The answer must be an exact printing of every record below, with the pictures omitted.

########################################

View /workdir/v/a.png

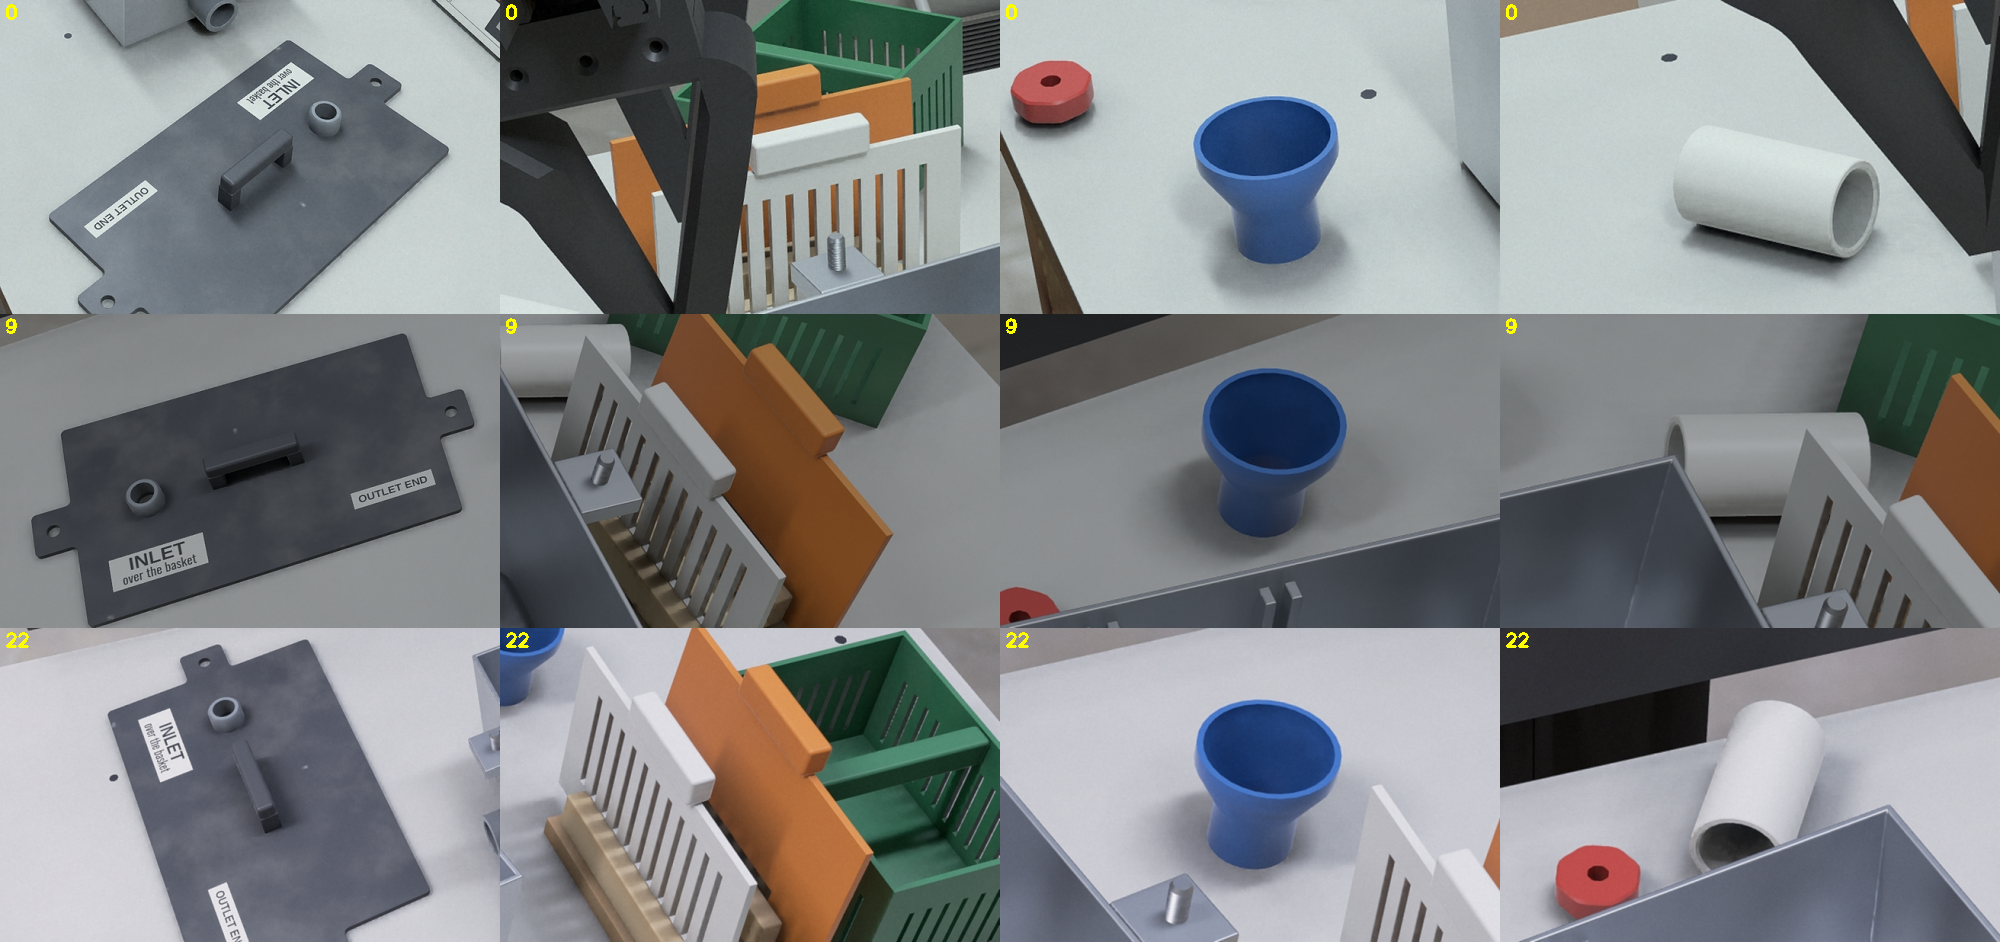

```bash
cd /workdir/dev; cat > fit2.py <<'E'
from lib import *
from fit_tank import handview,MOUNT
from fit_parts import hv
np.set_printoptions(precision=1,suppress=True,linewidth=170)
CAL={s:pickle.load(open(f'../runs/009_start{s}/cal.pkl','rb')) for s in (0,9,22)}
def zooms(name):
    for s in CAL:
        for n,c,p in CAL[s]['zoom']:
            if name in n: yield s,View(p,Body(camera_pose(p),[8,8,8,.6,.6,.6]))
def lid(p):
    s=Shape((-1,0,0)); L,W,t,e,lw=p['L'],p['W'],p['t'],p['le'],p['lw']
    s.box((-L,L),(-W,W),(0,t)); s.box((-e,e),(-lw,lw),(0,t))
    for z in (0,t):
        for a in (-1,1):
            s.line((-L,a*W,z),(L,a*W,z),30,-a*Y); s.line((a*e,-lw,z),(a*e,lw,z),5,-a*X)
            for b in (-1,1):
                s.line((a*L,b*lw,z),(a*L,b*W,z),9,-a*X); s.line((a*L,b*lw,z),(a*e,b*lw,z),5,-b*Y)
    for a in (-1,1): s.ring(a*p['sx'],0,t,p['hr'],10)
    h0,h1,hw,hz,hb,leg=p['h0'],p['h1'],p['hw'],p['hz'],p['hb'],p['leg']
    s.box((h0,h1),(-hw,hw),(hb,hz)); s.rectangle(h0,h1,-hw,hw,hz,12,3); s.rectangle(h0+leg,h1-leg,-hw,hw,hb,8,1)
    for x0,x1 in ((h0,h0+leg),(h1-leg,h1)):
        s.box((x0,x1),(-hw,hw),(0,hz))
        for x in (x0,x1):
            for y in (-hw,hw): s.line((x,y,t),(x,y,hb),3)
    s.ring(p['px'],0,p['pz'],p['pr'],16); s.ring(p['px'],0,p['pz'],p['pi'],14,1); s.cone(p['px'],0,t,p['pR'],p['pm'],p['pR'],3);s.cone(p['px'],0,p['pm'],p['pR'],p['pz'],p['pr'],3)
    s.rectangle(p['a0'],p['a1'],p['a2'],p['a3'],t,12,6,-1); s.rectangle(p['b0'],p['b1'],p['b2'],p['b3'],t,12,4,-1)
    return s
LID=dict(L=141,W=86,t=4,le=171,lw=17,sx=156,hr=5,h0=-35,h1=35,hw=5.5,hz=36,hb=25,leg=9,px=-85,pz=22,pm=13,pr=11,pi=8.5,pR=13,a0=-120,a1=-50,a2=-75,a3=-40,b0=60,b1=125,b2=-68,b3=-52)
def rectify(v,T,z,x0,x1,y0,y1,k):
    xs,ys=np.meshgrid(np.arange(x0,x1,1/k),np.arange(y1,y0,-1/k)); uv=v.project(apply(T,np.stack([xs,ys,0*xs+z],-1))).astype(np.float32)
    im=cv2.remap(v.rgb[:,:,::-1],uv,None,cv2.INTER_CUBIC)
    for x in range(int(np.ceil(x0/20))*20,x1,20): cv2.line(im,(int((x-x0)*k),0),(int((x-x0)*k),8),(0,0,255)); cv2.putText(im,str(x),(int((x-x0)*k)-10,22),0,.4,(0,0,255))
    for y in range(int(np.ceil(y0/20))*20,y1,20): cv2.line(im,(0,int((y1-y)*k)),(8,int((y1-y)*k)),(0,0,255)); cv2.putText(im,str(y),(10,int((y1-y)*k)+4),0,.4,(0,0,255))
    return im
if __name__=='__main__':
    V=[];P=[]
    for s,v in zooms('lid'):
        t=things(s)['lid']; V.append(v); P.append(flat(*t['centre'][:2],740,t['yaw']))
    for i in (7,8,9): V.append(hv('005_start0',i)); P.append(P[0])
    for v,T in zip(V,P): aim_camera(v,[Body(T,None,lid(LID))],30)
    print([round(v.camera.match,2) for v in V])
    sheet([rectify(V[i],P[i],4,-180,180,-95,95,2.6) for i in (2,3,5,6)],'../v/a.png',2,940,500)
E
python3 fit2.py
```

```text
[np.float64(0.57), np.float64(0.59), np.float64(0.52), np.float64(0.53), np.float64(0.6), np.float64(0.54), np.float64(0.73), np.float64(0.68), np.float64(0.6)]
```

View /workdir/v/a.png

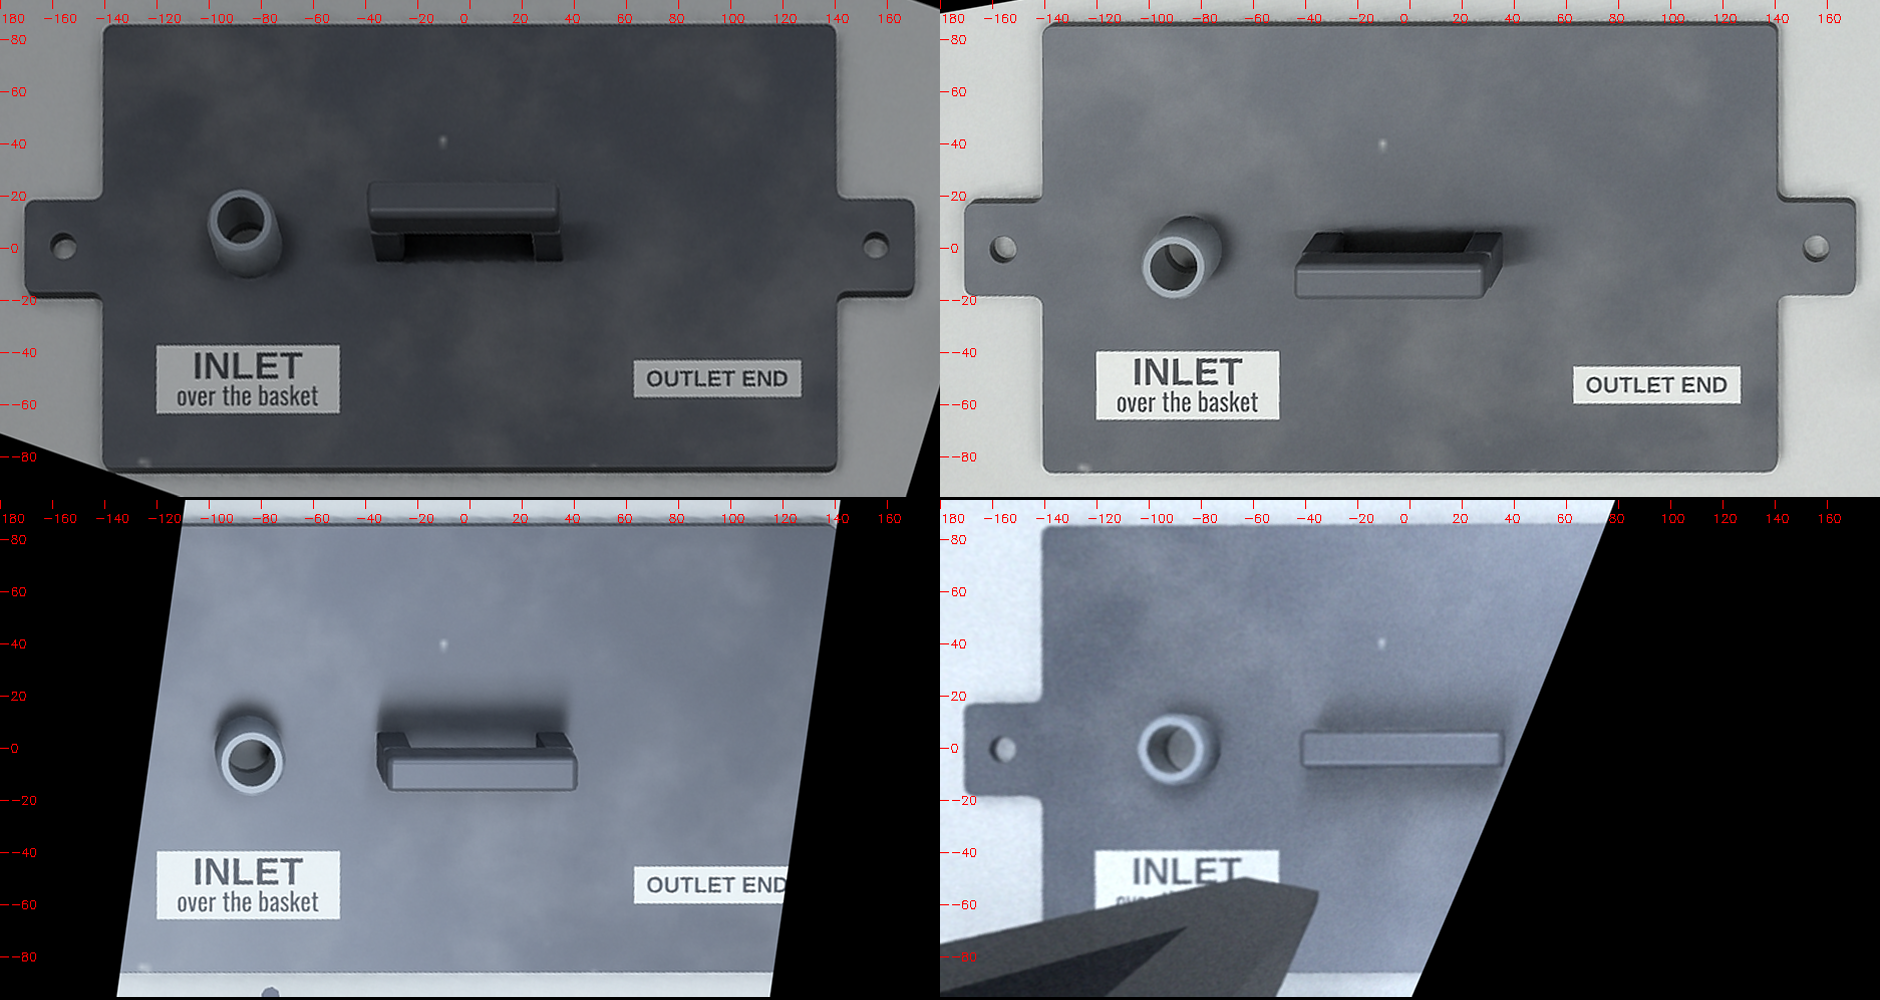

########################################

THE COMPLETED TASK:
View /workdir/v/a.png


```bash
cd /workdir/dev; cat > fit2.py <<'E'
from lib import *
from fit_tank import handview,MOUNT
from fit_parts import hv
np.set_printoptions(precision=1,suppress=True,linewidth=170)
CAL={s:pickle.load(open(f'../runs/009_start{s}/cal.pkl','rb')) for s in (0,9,22)}
def zooms(name):
    for s in CAL:
        for n,c,p in CAL[s]['zoom']:
            if name in n: yield s,View(p,Body(camera_pose(p),[8,8,8,.6,.6,.6]))
def lid(p):
    s=Shape((-1,0,0)); L,W,t,e,lw=p['L'],p['W'],p['t'],p['le'],p['lw']
    s.box((-L,L),(-W,W),(0,t)); s.box((-e,e),(-lw,lw),(0,t))
    for z in (0,t):
        for a in (-1,1):
            s.line((-L,a*W,z),(L,a*W,z),30,-a*Y); s.line((a*e,-lw,z),(a*e,lw,z),5,-a*X)
            for b in (-1,1):
                s.line((a*L,b*lw,z),(a*L,b*W,z),9,-a*X); s.line((a*L,b*lw,z),(a*e,b*lw,z),5,-b*Y)
    for a in (-1,1): s.ring(a*p['sx'],0,t,p['hr'],10)
    h0,h1,hw,hz,hb,leg=p['h0'],p['h1'],p['hw'],p['hz'],p['hb'],p['leg']
    s.box((h0,h1),(-hw,hw),(hb,hz)); s.rectangle(h0,h1,-hw,hw,hz,12,3); s.rectangle(h0+leg,h1-leg,-hw,hw,hb,8,1)
    for x0,x1 in ((h0,h0+leg),(h1-leg,h1)):
        s.box((x0,x1),(-hw,hw),(0,hz))
        for x in (x0,x1):
            for y in (-hw,hw): s.line((x,y,t),(x,y,hb),3)
    s.ring(p['px'],0,p['pz'],p['pr'],16); s.ring(p['px'],0,p['pz'],p['pi'],14,1); s.cone(p['px'],0,t,p['pR'],p['pm'],p['pR'],3);s.cone(p['px'],0,p['pm'],p['pR'],p['pz'],p['pr'],3)
    s.rectangle(p['a0'],p['a1'],p['a2'],p['a3'],t,12,6,-1); s.rectangle(p['b0'],p['b1'],p['b2'],p['b3'],t,12,4,-1)
    return s
LID=dict(L=141,W=86,t=4,le=171,lw=17,sx=156,hr=5,h0=-35,h1=35,hw=5.5,hz=36,hb=25,leg=9,px=-85,pz=22,pm=13,pr=11,pi=8.5,pR=13,a0=-120,a1=-50,a2=-75,a3=-40,b0=60,b1=125,b2=-68,b3=-52)
def rectify(v,T,z,x0,x1,y0,y1,k):
    xs,ys=np.meshgrid(np.arange(x0,x1,1/k),np.arange(y1,y0,-1/k)); uv=v.project(apply(T,np.stack([xs,ys,0*xs+z],-1))).astype(np.float32)
    im=cv2.remap(v.rgb[:,:,::-1],uv,None,cv2.INTER_CUBIC)
    for x in range(int(np.ceil(x0/20))*20,x1,20): cv2.line(im,(int((x-x0)*k),0),(int((x-x0)*k),8),(0,0,255)); cv2.putText(im,str(x),(int((x-x0)*k)-10,22),0,.4,(0,0,255))
    for y in range(int(np.ceil(y0/20))*20,y1,20): cv2.line(im,(0,int((y1-y)*k)),(8,int((y1-y)*k)),(0,0,255)); cv2.putText(im,str(y),(10,int((y1-y)*k)+4),0,.4,(0,0,255))
    return im
if __name__=='__main__':
    V=[];P=[]
    for s,v in zooms('lid'):
        t=things(s)['lid']; V.append(v); P.append(flat(*t['centre'][:2],740,t['yaw']))
    for i in (7,8,9): V.append(hv('005_start0',i)); P.append(P[0])
    for v,T in zip(V,P): aim_camera(v,[Body(T,None,lid(LID))],30)
    print([round(v.camera.match,2) for v in V])
    sheet([rectify(V[i],P[i],4,-180,180,-95,95,2.6) for i in (2,3,5,6)],'../v/a.png',2,940,500)
E
python3 fit2.py
```

```text
[np.float64(0.57), np.float64(0.59), np.float64(0.52), np.float64(0.53), np.float64(0.6), np.float64(0.54), np.float64(0.73), np.float64(0.68), np.float64(0.6)]
```

View /workdir/v/a.png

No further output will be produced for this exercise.